Even more hopeful is that drugs that target this oncogene are already approved to treat rheumatoid arthritis and are undergoing tests with colon and lung cancers, said lead researcher Nicole Murray, an assistant professor of pharmacology and senior associate consultant in the department of cancer basic science at the Mayo Clinic's Jacksonville, Fla., branch.
"Pancreatic cancer is a highly lethal disease," Murray said. "The current chemotherapeutics that we have available have not been very effective."
For the study, published in the March 1 issue of Cancer Research, Murray's team looked at the role the oncogene PKC-iota (PKCi) plays in pancreatic cancer. This gene has already been implicated in colon and lung cancers.
The researchers have been studying another gene called KRAS, which is mutated in 90 percent of pancreatic cancers and controls PKCi, but KRAS has not been easy to target with drug therapy, Murray noted. This is why they decided to investigate PKCi.
They found high levels of PKCi, which predicted poor survival, in most of the pancreatic cancer tumors sampled. Patients with high PKCi levels survived an average of 492 days, compared with 681 days for patients with low levels of the oncogene.

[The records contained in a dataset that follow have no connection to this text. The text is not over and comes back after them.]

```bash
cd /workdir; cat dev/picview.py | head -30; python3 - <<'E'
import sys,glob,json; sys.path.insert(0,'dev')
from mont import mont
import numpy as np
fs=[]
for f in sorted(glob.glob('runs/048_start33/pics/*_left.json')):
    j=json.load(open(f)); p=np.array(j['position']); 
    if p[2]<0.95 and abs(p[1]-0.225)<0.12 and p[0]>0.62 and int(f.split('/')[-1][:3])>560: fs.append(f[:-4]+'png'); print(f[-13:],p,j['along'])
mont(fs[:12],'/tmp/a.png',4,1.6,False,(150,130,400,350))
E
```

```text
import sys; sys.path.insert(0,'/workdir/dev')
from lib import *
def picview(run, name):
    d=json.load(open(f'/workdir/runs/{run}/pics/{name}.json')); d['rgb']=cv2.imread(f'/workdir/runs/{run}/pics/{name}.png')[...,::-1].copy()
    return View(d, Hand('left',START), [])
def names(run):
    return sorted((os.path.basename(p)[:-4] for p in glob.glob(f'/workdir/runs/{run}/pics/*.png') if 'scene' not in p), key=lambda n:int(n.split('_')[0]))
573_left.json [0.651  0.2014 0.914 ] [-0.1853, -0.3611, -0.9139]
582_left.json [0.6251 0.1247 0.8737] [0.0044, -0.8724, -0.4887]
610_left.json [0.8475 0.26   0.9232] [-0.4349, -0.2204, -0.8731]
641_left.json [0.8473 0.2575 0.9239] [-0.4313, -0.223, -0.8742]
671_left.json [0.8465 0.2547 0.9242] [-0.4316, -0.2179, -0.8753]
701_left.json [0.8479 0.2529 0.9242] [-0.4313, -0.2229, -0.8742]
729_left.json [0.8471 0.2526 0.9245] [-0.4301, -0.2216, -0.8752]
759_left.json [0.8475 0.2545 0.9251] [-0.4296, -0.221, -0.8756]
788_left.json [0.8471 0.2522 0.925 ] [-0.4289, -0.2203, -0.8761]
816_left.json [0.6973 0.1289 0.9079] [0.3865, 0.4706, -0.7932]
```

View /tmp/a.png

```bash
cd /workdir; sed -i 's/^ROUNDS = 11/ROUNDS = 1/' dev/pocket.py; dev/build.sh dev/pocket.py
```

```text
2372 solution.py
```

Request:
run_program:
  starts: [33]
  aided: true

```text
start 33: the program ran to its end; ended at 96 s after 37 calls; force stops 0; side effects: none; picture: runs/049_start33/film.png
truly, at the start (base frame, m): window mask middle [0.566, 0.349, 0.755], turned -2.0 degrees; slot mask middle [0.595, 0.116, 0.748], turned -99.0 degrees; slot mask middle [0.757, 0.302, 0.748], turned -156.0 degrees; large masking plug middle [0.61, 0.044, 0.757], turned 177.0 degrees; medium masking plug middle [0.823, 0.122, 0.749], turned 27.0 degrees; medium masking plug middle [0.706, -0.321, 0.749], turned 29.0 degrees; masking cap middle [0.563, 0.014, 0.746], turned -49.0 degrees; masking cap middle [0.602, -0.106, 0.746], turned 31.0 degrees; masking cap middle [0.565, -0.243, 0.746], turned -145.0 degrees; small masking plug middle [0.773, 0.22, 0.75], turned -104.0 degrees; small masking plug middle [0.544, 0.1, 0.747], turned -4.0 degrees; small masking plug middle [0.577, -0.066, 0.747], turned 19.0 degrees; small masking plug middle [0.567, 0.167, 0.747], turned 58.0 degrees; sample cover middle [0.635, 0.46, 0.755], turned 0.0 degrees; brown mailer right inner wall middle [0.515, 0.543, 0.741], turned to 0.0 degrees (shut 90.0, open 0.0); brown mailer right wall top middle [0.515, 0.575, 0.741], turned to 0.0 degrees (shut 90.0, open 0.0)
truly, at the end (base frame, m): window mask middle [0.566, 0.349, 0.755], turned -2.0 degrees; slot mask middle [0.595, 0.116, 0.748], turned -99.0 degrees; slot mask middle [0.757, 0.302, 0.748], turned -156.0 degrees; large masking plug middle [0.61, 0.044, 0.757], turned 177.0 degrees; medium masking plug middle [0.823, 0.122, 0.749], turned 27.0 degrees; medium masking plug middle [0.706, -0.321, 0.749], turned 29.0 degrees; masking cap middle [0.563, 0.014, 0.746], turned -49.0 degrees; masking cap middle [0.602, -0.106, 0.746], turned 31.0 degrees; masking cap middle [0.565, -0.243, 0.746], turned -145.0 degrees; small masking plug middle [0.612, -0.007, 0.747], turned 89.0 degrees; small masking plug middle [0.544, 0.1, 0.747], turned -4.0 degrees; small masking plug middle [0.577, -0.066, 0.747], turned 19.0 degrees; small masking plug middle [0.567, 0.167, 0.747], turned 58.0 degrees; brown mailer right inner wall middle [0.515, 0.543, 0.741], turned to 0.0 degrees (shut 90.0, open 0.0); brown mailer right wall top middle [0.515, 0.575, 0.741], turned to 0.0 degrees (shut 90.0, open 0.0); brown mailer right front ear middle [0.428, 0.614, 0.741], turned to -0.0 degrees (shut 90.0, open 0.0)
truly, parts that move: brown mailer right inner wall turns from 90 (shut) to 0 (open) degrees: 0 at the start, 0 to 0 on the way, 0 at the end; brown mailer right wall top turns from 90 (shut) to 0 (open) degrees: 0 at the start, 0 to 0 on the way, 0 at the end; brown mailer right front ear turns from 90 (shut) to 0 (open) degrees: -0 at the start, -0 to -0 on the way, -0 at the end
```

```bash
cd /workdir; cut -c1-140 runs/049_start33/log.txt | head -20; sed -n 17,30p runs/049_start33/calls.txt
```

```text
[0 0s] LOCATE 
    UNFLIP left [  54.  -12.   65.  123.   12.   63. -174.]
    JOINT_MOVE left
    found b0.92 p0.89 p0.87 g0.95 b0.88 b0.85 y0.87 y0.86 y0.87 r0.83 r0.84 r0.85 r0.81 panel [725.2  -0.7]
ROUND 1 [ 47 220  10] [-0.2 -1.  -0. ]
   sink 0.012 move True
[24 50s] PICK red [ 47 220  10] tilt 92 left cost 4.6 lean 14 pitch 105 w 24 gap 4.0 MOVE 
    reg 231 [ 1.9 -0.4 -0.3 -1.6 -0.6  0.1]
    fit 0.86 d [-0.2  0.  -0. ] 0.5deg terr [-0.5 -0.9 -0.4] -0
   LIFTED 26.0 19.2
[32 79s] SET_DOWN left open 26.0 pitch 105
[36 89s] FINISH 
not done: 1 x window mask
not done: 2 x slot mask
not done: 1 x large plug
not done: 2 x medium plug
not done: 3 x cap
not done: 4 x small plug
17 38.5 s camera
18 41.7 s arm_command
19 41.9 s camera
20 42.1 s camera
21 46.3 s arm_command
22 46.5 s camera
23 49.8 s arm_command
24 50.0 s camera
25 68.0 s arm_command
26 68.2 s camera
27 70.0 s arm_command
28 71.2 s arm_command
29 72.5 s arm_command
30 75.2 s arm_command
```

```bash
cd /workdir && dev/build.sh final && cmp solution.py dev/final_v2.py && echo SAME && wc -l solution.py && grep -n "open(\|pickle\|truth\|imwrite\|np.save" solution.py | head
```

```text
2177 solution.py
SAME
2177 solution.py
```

Five-year survival was 10 percent for those with high PKCi levels, compared with 29.5 percent for patients with low PKCi levels, the researchers noted.
In addition, in experiments in both cells and animals, the researchers found that PKCi was essential for the growth of pancreatic cancer cells.
"When we knocked out the PKCi genes in pancreatic cancer cells, we showed that these cells did not grow as cancer cells very well; they didn't invade other tissue very well," Murray said.
"When we put these cells into mice, we showed that not only did the tumors not grow very well, but they didn't metastasize well," she said.
These findings suggest that the arthritis drug aurothiomalate (Myochrysine), which targets PKCi, could effectively treat pancreatic cancer alone or combined with other chemotherapy. It could prevent pancreatic cancer cells from growing or make other chemotherapy more effective, Murray said.
Aurothiomalate is already in a phase I clinical trial for lung cancer patients at Mayo's Minnesota and Arizona sites, Murray said. A phase II trial being planned will combine aurothiomalate with drugs that target other molecules in these cancers, she noted.
It is possible that a future trial will test aurothiomalate in pancreatic cancer patients, she said.
Besides treating pancreatic cancer, PKCi might also be useful in diagnosing the disease, she added.
The findings intrigued William Phelps, program director for translational and preclinical cancer research at the American Cancer Society. "Pancreatic cancer is in dire need of new therapeutic opportunities. Those things we've got don't seem to work well," he said.
Each year, about 40,000 new cases of pancreatic cancer are diagnosed in the United States, and about 35,000 people die from it, Phelps said. "Typical survival after diagnosis is five to seven months," he said.
Pancreatic cancer is particularly resistant to treatment, and most cases are diagnosed when the disease is advanced, said Phelps.
The current drug approved to treat it, gemcitabine (Gemzar), is only minimally effective, Phelps said. "It's not really giving more than a two-month life extension," he said.
Targeting PKCi could be worthwhile, Phelps said. "This looks like a pretty good idea to go forward," he said.
Combining gemcitabine with a drug that targets PKCi could extend life expectancy, Phelps said.
Michelle Duff, director of research and scientific affairs at the Pancreatic Cancer Action Network, also finds these results encouraging.
"There is an urgent need for more effective treatment options in pancreatic cancer to improve patient outcomes," she said. "We are eager to see the results of further studies in preclinical models and eventually clinical trials."